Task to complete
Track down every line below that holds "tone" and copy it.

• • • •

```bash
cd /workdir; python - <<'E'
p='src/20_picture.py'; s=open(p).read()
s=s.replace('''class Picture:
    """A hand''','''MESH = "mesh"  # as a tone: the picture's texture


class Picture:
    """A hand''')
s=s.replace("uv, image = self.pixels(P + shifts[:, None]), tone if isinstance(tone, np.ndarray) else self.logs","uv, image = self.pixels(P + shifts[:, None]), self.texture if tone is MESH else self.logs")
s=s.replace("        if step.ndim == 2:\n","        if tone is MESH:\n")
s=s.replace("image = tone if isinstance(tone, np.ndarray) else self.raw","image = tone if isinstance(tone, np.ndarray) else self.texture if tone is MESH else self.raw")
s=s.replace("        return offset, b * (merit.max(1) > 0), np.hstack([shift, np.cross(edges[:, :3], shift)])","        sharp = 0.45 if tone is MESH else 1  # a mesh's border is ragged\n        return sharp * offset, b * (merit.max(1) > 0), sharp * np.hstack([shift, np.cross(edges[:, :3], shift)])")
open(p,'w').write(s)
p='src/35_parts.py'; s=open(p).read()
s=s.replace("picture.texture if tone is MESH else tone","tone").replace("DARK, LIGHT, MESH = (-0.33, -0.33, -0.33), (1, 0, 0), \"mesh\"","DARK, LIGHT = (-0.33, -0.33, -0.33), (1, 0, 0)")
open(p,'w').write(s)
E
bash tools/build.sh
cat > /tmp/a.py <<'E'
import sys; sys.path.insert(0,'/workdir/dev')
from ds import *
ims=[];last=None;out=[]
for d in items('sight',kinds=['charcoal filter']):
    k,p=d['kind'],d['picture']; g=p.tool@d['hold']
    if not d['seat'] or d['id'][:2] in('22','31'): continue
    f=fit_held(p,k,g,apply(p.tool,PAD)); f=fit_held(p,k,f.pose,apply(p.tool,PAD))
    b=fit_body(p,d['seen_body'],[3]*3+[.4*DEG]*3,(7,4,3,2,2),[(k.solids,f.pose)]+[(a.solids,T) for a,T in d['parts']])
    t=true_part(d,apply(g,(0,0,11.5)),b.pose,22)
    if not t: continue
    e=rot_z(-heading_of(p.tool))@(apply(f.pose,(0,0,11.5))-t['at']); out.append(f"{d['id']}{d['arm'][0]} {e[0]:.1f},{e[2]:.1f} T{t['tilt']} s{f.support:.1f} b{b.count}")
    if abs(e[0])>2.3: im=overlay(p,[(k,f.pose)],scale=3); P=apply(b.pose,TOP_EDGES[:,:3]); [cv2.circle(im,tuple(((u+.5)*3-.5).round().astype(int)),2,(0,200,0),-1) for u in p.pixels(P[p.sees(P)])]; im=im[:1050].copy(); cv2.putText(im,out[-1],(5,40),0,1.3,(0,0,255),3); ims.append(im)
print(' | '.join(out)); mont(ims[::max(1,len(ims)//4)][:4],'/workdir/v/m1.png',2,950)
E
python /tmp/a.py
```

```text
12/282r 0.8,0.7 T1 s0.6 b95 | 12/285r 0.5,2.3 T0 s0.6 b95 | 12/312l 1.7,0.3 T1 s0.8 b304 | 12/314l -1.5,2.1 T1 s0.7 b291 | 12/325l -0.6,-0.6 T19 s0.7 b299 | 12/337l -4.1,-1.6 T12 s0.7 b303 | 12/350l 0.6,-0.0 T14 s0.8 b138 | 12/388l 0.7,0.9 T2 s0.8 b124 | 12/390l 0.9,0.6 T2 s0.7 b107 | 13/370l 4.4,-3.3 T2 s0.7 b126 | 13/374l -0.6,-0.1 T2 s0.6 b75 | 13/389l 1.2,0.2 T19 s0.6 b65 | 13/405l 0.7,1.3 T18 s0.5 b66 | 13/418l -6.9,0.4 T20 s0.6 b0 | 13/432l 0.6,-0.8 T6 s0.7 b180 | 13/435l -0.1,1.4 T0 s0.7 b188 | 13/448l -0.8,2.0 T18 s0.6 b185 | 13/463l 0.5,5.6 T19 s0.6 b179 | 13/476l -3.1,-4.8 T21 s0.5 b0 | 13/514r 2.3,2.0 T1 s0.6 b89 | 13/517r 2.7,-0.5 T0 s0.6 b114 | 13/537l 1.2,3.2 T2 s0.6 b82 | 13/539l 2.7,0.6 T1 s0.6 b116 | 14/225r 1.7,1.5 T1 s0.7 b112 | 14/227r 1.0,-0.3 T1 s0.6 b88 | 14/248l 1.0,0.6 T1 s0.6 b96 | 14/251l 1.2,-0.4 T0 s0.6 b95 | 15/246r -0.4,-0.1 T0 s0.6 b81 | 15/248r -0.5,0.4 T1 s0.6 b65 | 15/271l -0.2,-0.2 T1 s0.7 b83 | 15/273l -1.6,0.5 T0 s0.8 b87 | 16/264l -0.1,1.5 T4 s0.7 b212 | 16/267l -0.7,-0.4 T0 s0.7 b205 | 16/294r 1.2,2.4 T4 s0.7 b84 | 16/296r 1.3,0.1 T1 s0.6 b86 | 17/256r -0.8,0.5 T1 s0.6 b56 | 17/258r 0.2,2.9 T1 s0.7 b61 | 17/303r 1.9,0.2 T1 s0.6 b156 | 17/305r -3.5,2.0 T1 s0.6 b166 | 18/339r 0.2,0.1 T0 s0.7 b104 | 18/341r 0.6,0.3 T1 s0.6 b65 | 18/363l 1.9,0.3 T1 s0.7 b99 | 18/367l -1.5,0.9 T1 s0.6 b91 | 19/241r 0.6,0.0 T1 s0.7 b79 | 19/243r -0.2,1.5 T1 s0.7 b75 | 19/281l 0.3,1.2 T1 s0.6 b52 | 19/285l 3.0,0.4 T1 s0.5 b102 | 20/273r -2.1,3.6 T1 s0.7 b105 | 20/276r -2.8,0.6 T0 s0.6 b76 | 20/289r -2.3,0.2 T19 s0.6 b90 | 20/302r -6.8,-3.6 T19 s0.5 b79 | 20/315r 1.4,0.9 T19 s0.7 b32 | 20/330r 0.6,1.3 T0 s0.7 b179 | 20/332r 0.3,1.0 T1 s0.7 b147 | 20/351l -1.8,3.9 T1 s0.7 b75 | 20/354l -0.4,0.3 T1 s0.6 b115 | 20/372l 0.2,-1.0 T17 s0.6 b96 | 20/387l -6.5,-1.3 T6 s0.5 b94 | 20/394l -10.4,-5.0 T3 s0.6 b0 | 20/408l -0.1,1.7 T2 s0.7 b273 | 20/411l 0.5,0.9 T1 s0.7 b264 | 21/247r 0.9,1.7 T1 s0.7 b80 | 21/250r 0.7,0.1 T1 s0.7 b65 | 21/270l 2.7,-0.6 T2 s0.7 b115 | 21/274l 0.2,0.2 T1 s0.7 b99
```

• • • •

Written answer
    """A hand''','''MESH = "mesh"  # as a tone: the picture's texture
s=s.replace("uv, image = self.pixels(P + shifts[:, None]), tone if isinstance(tone, np.ndarray) else self.logs","uv, image = self.pixels(P + shifts[:, None]), self.texture if tone is MESH else self.logs")
s=s.replace("        if step.ndim == 2:\n","        if tone is MESH:\n")
s=s.replace("image = tone if isinstance(tone, np.ndarray) else self.raw","image = tone if isinstance(tone, np.ndarray) else self.texture if tone is MESH else self.raw")
s=s.replace("        return offset, b * (merit.max(1) > 0), np.hstack([shift, np.cross(edges[:, :3], shift)])","        sharp = 0.45 if tone is MESH else 1  # a mesh's border is ragged\n        return sharp * offset, b * (merit.max(1) > 0), sharp * np.hstack([shift, np.cross(edges[:, :3], shift)])")
s=s.replace("picture.texture if tone is MESH else tone","tone").replace("DARK, LIGHT, MESH = (-0.33, -0.33, -0.33), (1, 0, 0), \"mesh\"","DARK, LIGHT = (-0.33, -0.33, -0.33), (1, 0, 0)")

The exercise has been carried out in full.